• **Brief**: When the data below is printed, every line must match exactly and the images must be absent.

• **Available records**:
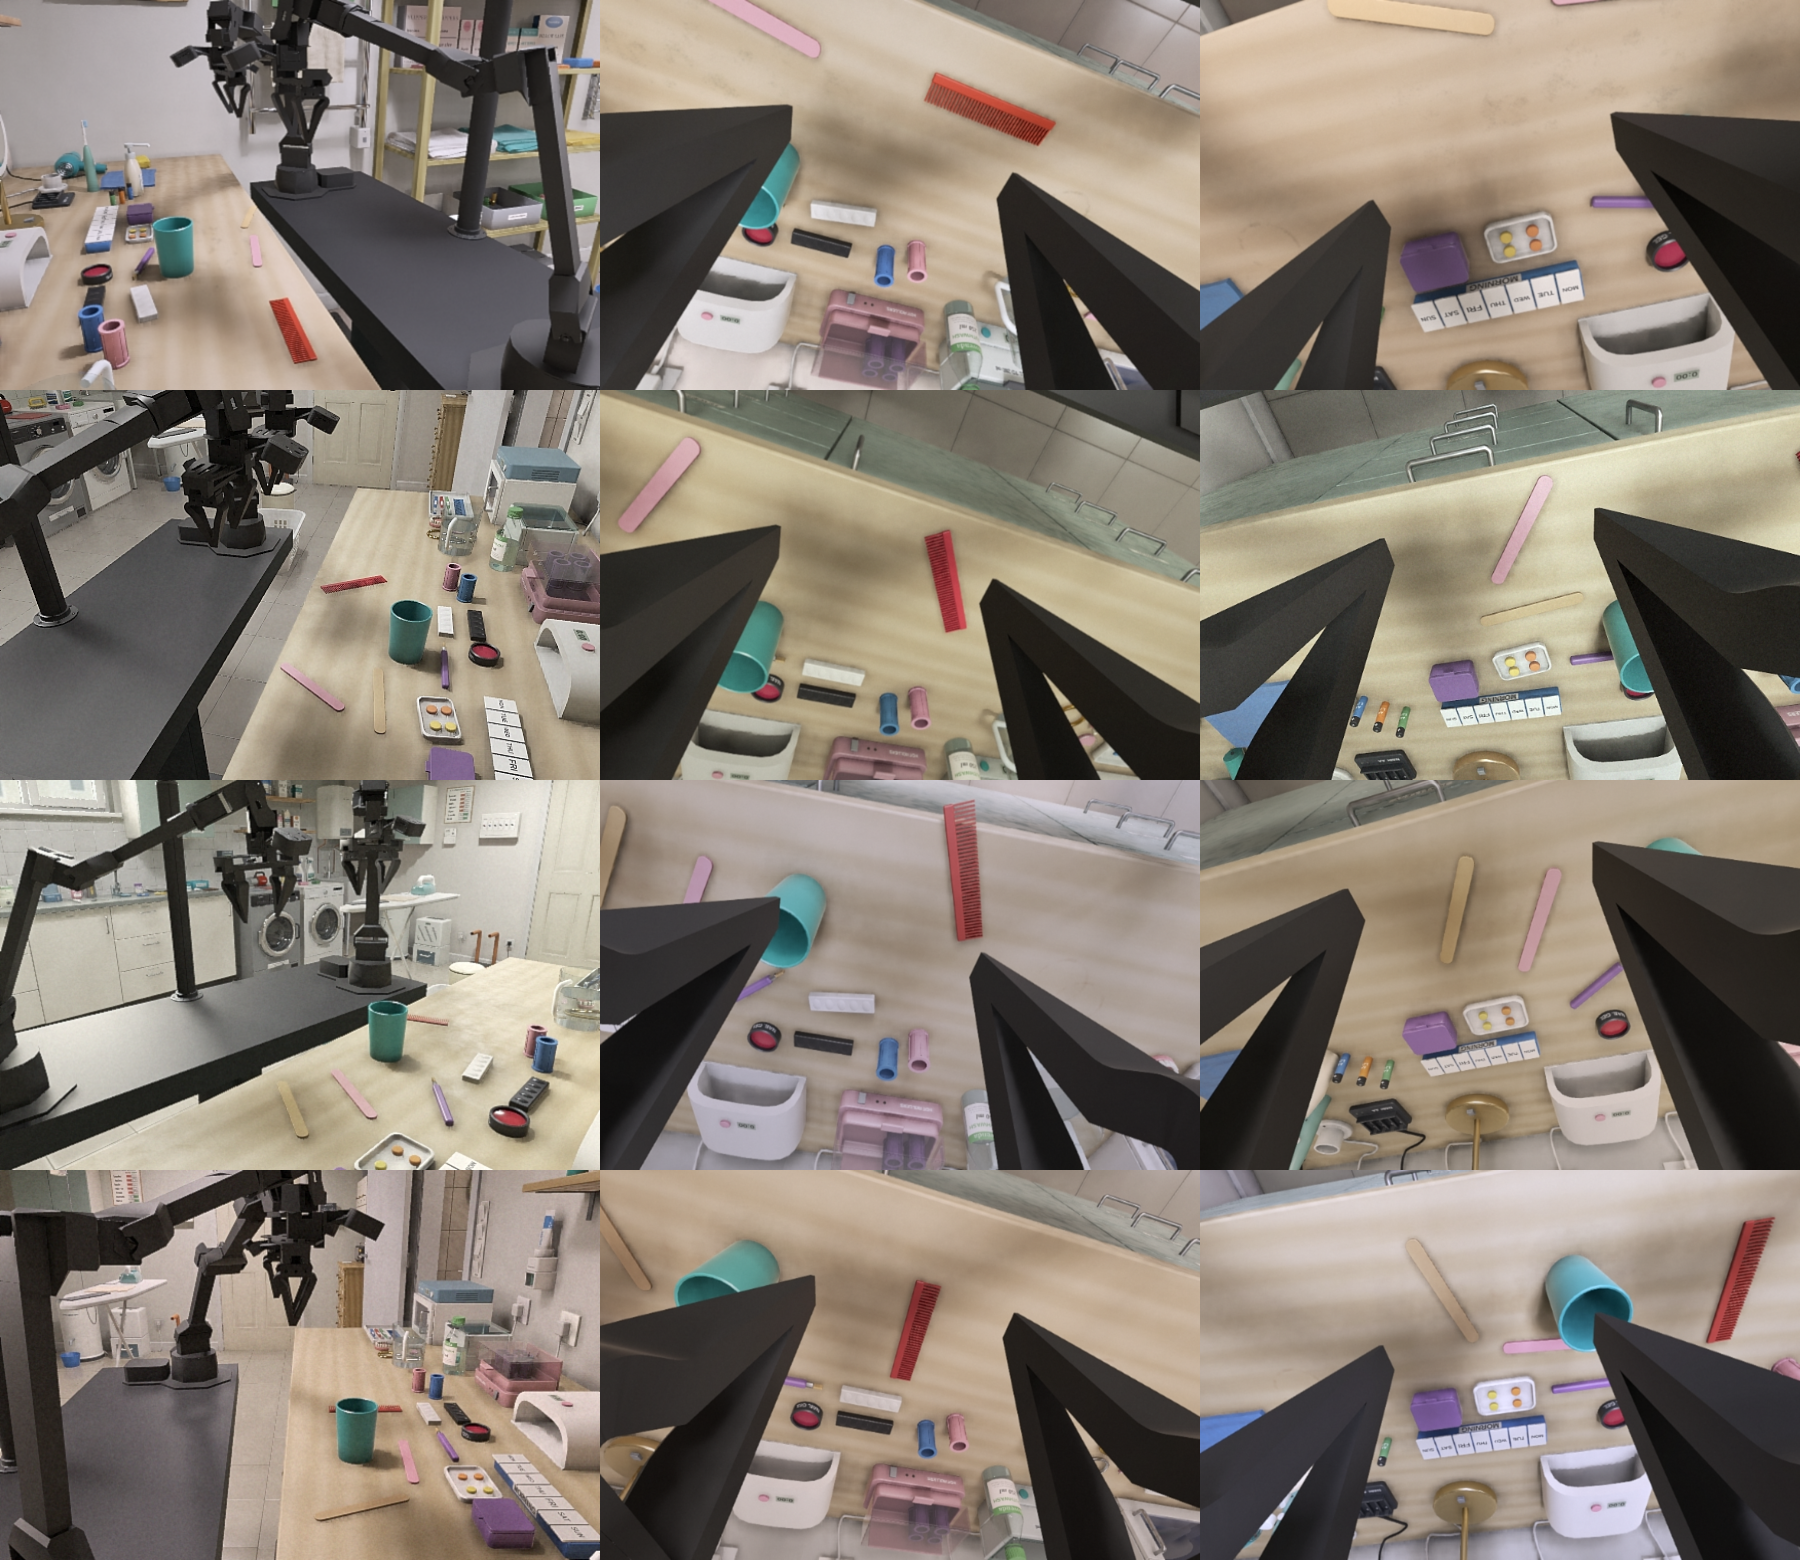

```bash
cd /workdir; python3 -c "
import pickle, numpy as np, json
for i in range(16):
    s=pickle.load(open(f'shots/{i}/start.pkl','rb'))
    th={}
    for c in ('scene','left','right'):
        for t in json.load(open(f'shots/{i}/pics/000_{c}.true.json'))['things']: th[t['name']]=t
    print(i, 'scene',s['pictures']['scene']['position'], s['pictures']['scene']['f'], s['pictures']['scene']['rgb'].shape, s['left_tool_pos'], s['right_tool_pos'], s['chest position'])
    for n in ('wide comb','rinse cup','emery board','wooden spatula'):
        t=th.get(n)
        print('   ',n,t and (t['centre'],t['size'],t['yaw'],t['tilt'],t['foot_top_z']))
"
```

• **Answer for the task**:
```bash
cd /workdir; python3 -c "
import pickle, numpy as np, json
for i in range(16):
    s=pickle.load(open(f'shots/{i}/start.pkl','rb'))
    th={}
    for c in ('scene','left','right'):
        for t in json.load(open(f'shots/{i}/pics/000_{c}.true.json'))['things']: th[t['name']]=t
    print(i, 'scene',s['pictures']['scene']['position'], s['pictures']['scene']['f'], s['pictures']['scene']['rgb'].shape, s['left_tool_pos'], s['right_tool_pos'], s['chest position'])
    for n in ('wide comb','rinse cup','emery board','wooden spatula'):
        t=th.get(n)
        print('   ',n,t and (t['centre'],t['size'],t['yaw'],t['tilt'],t['foot_top_z']))
"
```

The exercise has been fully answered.